Namun demikian, masih perlu pematangan materi dan koordinasi dengan DPRD. ”Kita harapkan, ada kemajuan. Sebab ini menyangkut kepentingan bersama,” terang Arief.
Baca Juga:Hasrat Lama David LalyKPU Siapkan Transparansi Pilkada
Dirut PD BPR Kota Bandung Acep Heri Suhana, menyatakan, mengelola PD BPR berbeda dengan perbankan konvensional lain.

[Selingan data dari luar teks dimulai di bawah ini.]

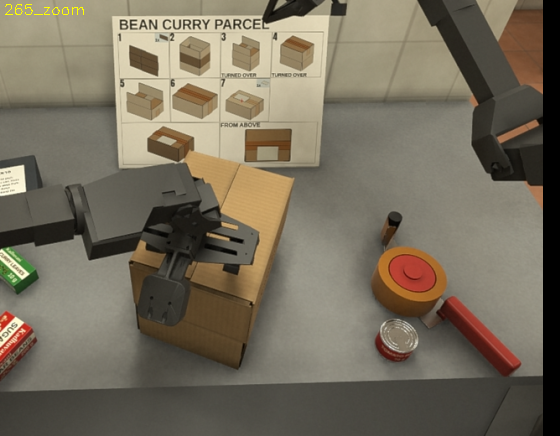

Ini menyangkut warga Bandung, dan mendorong peningkatan kesejahteraan warga. ’’Tak sekedar salurkan kredit, tetapi menyangkut SDM BPR, perlu seleksi yang ketat,” tutur Acep Heri, seraya menyebut dalam sisa satu tahun setengah kepemimpinannya, diharapkan BPR, semakin mampu mengakomodir mepentingan warga Bandung, utamanya dalam meningkatkan dan menyehatkan peluang usaha para nasabah. (edy/vil)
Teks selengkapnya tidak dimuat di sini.